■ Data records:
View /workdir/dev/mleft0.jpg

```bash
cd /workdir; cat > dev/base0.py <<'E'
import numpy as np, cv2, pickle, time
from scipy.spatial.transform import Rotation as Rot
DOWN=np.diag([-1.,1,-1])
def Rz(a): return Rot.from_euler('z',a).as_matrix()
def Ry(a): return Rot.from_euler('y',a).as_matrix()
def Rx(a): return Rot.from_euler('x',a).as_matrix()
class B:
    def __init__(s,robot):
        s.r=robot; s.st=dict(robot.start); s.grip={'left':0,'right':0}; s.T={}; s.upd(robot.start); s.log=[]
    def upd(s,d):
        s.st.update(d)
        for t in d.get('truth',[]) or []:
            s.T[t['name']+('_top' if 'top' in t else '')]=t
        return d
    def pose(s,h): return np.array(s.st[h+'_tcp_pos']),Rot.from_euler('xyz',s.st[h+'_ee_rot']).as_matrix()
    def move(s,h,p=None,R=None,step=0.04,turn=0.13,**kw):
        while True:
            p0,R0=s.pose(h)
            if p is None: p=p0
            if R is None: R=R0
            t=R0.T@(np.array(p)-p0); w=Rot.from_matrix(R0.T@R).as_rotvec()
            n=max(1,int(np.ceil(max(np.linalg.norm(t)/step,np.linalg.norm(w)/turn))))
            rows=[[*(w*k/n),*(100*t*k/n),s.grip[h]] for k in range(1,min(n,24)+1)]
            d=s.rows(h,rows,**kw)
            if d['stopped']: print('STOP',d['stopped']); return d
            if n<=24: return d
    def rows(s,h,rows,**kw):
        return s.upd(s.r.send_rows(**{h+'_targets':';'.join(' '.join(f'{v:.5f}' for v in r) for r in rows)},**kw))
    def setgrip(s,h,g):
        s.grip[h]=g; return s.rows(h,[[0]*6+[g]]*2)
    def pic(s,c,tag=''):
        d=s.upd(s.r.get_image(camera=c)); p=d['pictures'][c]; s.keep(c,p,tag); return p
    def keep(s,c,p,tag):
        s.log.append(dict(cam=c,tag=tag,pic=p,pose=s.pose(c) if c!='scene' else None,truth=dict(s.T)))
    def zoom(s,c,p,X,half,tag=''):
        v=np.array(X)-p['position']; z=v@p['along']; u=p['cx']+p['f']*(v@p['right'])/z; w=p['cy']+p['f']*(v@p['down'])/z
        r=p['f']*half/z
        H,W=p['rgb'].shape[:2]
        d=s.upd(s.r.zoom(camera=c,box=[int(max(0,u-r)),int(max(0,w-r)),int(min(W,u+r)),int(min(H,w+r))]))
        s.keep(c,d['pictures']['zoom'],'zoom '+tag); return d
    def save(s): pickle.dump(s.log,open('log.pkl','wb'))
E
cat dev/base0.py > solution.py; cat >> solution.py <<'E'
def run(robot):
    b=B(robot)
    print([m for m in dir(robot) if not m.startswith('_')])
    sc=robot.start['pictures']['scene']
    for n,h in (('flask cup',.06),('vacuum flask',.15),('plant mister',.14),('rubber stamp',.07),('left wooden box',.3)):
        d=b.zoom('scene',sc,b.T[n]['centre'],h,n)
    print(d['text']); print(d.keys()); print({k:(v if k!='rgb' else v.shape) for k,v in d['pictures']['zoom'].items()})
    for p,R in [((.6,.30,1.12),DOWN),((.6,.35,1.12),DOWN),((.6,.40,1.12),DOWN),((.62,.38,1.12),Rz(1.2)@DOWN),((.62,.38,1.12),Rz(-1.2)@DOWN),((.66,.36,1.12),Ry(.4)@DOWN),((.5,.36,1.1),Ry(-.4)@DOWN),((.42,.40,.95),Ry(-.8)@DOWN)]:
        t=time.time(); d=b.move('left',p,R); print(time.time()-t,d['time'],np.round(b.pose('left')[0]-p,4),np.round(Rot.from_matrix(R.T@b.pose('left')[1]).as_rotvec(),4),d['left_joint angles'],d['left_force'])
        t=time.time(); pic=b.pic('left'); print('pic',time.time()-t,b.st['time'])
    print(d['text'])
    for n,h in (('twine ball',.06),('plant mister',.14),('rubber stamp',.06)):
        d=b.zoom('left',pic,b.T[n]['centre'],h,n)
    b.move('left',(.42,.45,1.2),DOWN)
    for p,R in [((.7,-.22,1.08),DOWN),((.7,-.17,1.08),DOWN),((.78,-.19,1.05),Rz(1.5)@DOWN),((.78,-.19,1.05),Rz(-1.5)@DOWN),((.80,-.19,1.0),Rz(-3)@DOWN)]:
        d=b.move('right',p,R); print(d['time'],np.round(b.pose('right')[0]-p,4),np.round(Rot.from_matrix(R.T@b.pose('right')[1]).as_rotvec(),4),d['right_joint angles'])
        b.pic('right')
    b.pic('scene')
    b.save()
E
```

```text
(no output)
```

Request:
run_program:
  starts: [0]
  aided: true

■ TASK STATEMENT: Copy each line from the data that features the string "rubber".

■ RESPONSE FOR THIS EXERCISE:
    for n,h in (('flask cup',.06),('vacuum flask',.15),('plant mister',.14),('rubber stamp',.07),('left wooden box',.3)):
    for n,h in (('twine ball',.06),('plant mister',.14),('rubber stamp',.06)):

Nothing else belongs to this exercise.